Le fronton des républiques du coeur !
Ce roman utile à la société est magistral. Marseille lève son voile, Les Puces des Arnavaux prennent place.
Rien n'est laissé dans le hasard. Tout semble réel, ce pourrait être lui, eux, nous. Tant le récit nous colle au corps, vif et intuitif.
On ne lâche pas des yeux Rico, fil rouge d'une histoire contemporaine résolument vivante, active et sensible.
"Rico fait la gueule. Il va falloir qu'il ressorte. Qu'il renfile ses tiags, et son Perfecto, qu'il réenfourche sa moto et retraverse la moitié de la ville pour livrer vingt balles de shit à cette connasse de Virginie qui le rejoindra probablement en pantoufles Teletubbies au pied de l'immeuble."
Rico est un homme d'un âge certain. Il vit dans un antre délabré. Des dents en moins, le poids lourd des incompréhensions sur le dos.
Des petites combines pour résister, s'alimenter. du shit vendu à la sauvette, un peu, rarement beaucoup. La solitude pour armure. Au RSA, une moto vieillissante et pétaradante pour compagne. Connu comme le loup blanc dans son quartier, Rico on l'aime d'emblée. C'est comme ça et pas autrement.
"À vrai dire, jeune, il était carrément beau gosse dans le genre mauvais garçon. On disait de lui qu'il ressemblait à Matt Dillon dans Rusty James ou à Alain Delon dans Rico et ses frères".
Rico est attachant, débrouillard, malgré les affres intestines. Un logement insalubre gorgé d'antiquités ramassées au gré de ses pérégrinations. Des blousons en cuir rénovés dans un évier terne avec du vinaigre blanc. Redonner l'allure du neuf et vendre à la sauvette parce que oui " est totalement à sec de shit, est en retard sur le loyer et l'EDF, et n'a pas la moindre idée de la manière dont il va financer les réparations".

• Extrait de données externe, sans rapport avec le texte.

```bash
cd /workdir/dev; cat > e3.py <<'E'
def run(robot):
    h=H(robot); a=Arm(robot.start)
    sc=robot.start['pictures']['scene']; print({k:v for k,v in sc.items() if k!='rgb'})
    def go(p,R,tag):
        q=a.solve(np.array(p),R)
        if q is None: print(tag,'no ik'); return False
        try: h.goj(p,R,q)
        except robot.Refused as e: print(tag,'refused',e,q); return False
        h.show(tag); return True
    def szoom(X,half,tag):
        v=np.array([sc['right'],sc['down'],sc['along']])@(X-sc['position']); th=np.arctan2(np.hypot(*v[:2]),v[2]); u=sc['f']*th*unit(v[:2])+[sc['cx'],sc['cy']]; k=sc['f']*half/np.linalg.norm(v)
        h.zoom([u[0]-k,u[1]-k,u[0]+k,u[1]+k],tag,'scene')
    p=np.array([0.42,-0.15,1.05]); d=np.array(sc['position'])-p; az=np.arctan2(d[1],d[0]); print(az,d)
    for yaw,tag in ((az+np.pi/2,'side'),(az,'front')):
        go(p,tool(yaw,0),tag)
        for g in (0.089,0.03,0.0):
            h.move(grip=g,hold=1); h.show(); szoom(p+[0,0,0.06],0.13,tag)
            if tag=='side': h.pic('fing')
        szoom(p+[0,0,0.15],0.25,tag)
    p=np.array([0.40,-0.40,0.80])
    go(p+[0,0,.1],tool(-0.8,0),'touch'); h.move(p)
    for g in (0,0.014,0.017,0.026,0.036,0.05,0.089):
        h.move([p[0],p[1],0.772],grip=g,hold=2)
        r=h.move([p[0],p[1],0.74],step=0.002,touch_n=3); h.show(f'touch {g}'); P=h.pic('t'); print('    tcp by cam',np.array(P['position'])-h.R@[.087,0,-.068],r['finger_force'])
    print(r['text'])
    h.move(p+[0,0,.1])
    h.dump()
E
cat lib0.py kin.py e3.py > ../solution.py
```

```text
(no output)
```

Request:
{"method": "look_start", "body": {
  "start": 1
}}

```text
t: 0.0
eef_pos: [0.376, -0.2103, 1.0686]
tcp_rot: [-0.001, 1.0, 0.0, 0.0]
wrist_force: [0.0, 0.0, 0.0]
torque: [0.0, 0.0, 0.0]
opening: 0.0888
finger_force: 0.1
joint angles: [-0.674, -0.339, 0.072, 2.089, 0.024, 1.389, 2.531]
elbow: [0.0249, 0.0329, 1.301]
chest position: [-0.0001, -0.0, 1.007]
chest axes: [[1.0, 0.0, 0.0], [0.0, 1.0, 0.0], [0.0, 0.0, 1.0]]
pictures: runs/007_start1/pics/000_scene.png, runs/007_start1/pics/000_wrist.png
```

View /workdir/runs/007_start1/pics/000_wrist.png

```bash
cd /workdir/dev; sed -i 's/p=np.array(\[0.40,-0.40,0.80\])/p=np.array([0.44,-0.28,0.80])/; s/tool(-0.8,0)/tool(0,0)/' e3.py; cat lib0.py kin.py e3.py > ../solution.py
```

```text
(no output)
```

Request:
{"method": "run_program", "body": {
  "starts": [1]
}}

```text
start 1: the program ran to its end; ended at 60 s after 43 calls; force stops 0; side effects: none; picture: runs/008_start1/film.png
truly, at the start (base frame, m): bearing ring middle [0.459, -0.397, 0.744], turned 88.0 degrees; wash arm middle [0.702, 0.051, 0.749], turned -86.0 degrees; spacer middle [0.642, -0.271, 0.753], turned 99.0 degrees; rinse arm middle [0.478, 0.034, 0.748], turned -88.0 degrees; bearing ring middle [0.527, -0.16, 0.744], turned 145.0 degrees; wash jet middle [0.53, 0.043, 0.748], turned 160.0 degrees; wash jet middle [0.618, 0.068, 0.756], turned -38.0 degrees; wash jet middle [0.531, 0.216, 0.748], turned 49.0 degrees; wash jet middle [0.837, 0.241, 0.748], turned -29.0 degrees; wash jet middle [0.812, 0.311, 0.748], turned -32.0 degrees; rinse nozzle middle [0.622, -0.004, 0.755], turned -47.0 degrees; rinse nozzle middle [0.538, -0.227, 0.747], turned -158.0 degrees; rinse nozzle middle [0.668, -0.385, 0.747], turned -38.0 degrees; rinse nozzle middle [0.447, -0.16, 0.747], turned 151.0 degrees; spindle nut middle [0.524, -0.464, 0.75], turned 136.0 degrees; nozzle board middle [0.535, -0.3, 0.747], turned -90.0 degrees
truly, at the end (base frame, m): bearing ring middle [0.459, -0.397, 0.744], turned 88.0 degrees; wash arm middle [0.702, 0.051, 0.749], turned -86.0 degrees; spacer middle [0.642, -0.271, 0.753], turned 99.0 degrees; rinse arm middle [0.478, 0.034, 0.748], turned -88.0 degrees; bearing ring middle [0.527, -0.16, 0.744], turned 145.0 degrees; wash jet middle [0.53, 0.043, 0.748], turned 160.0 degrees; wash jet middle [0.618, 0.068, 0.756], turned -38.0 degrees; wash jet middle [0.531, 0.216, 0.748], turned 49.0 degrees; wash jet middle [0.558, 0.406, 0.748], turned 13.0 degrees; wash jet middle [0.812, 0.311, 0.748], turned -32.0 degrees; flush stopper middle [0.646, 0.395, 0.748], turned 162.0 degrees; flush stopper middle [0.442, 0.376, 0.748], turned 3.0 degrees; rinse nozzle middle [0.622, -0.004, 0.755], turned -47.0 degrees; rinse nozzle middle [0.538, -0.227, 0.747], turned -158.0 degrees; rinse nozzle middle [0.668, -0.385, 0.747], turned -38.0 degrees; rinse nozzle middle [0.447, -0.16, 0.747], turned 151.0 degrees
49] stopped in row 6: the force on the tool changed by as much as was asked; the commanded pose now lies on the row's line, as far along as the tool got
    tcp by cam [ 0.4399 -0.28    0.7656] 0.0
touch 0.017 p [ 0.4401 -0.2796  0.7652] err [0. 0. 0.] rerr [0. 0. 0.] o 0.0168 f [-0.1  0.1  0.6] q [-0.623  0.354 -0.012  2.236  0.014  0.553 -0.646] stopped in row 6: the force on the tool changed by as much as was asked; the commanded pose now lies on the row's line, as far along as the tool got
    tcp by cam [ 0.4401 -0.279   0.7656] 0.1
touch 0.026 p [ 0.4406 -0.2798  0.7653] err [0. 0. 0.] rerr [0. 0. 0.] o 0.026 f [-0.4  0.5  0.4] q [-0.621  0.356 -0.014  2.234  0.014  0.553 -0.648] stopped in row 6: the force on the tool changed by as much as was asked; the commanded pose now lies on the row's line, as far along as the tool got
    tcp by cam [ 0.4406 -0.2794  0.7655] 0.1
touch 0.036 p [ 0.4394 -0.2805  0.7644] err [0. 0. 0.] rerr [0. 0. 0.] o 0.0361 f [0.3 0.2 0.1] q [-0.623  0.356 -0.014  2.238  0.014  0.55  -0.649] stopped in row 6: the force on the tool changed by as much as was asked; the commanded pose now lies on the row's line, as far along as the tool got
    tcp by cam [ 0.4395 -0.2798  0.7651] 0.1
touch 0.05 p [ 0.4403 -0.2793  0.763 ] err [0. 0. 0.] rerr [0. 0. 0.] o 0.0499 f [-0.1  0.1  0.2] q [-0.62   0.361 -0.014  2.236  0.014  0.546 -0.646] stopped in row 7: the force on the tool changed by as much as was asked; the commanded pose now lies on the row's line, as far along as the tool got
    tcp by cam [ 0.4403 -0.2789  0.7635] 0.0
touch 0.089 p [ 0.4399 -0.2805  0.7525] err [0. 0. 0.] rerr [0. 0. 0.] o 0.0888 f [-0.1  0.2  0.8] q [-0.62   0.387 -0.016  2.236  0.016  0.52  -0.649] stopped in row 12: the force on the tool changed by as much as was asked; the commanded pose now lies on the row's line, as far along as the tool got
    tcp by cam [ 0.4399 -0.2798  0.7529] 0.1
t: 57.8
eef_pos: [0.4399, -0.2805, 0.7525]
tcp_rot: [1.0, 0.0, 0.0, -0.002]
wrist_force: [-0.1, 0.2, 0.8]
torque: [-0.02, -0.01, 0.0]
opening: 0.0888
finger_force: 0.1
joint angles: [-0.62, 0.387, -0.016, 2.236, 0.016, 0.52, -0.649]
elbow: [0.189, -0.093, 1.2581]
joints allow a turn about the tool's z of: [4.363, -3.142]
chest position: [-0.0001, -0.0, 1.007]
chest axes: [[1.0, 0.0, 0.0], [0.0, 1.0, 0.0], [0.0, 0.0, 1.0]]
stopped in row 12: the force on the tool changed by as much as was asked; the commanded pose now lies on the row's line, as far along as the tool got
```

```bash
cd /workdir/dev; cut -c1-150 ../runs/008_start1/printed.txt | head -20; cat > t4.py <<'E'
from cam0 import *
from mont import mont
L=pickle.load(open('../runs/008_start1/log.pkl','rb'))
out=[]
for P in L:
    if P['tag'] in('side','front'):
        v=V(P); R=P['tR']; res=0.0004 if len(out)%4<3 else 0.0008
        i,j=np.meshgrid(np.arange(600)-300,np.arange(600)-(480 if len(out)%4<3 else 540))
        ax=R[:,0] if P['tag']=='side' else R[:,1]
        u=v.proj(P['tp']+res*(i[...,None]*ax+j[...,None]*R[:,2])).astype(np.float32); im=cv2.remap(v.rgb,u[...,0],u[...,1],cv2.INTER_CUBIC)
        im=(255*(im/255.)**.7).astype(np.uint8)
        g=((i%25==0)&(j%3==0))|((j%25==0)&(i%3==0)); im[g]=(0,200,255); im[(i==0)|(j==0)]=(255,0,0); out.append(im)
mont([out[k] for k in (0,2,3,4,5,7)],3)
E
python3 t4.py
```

Tenace, digne, le front lourd par les affronts d'un monde où l'exclusion est une pente glissante savonnée par les difficultés titanesques. L'effet papillon. Dans son appartement amianté, gris, il se passe des choses qui remettent d'équerre et qui sont un joli pied de nez à l'adversité. Rico a une radio. Il écoute France Culture, rituel quotidien. Dans ces moments, Rico est au coeur du vrai monde. Cultivé, brillant, il semble alors comme Renée la concierge de l'Élégance du hérisson. Il découvre un rat dans son spartiate. Peu à peu il va s'habituer à sa présence. "Il est tard, le rat doit commencer à s'inquiéter". Rico est en proie aux déconvenues. Tous le poursuivent et pas pour fraterniser, au contraire. Des fournisseurs, aux vengeances, tous l'accablent et veulent parfois sa peau et pour pas cher. On pense à son vieux père à qui il ne rendra plus visite, au rat abandonné. Il fuit à Paris sur sa vieille Virago, son Alcatel en poche loin du dernier Iphone. Rico pressent son futur de SDF. Ce récit implacable et lumineux, tendre et attachant est aussi sociologique et nécessaire.
Engagé, crucial, avec des phrases belles à pleurer, Rico reste en assise jusqu'au point final (chut).
Ce livre est l'exemple même d'une existence anonyme broyée par les diktats et l'intranquillité. Il honore ceux qui, La Vie, au fond et les résistances souveraines. L'empathie stupéfiante et la douceur du ton sont des alliances. Ce cinquième roman de Hugues Serraf est une apothéose. Publié par les majeures éditions Intervalles.